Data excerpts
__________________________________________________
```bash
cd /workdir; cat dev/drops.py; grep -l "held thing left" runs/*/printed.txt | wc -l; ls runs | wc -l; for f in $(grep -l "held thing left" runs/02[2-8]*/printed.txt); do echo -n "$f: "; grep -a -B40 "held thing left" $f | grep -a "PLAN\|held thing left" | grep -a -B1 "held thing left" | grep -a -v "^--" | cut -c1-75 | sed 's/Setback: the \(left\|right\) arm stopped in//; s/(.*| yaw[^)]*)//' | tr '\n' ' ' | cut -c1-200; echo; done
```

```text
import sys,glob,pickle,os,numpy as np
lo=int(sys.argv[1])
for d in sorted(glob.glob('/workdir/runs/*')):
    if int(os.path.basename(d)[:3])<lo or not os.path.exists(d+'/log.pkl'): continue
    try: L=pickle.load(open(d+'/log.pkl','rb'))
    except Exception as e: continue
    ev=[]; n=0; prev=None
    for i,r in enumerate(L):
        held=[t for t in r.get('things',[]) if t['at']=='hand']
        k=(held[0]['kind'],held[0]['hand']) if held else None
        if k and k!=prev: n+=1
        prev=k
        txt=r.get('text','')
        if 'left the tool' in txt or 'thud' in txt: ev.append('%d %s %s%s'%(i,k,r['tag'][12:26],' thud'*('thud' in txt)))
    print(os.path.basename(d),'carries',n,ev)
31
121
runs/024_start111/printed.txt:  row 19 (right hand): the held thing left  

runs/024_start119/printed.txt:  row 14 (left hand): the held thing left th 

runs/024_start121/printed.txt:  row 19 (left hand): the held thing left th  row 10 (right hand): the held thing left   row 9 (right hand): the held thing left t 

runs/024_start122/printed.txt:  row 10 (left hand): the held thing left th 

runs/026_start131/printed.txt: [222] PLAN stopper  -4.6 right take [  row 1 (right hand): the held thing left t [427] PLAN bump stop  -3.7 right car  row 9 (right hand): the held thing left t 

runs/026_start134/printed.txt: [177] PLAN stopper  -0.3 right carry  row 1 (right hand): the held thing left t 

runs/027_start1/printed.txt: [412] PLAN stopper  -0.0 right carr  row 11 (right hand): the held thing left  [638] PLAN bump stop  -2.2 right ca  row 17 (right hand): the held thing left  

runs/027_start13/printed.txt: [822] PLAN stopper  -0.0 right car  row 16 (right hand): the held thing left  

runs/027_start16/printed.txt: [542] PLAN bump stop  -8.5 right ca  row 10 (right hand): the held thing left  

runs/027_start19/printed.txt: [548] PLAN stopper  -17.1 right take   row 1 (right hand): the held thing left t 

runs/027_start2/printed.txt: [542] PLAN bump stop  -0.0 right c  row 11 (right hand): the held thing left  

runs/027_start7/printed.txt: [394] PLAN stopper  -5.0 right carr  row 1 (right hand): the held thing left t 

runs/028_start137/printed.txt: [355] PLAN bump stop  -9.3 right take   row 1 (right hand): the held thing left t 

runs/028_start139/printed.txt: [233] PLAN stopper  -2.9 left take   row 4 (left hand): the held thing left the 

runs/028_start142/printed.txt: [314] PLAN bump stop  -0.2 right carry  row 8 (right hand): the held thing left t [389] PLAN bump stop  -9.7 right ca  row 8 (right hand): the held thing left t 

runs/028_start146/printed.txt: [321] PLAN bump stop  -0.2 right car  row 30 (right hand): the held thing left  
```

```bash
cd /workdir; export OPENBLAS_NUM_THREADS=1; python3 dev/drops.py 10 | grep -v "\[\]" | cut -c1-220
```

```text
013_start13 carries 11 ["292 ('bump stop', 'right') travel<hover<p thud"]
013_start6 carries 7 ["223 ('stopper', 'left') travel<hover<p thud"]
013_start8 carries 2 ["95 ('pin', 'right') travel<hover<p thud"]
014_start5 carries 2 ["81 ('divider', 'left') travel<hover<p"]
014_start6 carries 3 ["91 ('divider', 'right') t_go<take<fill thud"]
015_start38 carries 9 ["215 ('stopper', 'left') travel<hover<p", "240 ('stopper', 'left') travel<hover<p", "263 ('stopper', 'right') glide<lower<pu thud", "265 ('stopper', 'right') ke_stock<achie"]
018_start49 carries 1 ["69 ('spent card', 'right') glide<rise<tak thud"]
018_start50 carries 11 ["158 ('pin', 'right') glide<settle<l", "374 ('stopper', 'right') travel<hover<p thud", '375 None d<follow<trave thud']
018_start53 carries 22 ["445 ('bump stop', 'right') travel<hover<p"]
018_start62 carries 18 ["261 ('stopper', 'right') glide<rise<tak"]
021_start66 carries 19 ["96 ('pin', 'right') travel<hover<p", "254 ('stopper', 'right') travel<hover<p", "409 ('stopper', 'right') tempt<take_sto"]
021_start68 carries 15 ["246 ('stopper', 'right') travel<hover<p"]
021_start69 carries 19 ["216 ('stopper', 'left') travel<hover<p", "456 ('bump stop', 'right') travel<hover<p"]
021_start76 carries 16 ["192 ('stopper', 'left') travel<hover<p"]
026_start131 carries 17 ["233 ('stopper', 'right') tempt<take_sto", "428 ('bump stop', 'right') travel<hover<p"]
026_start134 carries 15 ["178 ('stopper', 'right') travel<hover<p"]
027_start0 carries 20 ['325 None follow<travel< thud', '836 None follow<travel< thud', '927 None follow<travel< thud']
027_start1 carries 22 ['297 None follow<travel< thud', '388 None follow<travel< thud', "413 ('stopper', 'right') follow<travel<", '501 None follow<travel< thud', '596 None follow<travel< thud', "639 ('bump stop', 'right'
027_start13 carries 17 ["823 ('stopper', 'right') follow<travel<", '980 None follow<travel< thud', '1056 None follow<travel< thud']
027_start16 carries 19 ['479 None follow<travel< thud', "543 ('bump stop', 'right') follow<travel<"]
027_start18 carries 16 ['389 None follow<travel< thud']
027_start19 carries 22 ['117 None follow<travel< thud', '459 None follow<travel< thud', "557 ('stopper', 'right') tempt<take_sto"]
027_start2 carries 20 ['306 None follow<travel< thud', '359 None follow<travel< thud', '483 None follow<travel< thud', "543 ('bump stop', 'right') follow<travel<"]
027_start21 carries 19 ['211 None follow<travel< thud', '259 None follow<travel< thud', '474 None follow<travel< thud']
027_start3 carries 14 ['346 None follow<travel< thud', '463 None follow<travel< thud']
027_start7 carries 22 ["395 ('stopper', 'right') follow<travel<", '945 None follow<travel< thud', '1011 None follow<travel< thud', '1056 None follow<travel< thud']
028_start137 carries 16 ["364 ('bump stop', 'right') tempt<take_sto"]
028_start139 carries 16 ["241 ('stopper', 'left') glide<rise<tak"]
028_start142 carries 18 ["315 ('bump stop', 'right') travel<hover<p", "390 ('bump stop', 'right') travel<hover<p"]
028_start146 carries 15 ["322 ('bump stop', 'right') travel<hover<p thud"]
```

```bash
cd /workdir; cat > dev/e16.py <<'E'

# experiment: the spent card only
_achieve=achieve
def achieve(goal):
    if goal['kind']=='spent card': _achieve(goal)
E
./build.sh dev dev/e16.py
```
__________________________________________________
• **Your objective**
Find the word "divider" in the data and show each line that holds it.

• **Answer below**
014_start5 carries 2 ["81 ('divider', 'left') travel<hover<p"]
014_start6 carries 3 ["91 ('divider', 'right') t_go<take<fill thud"]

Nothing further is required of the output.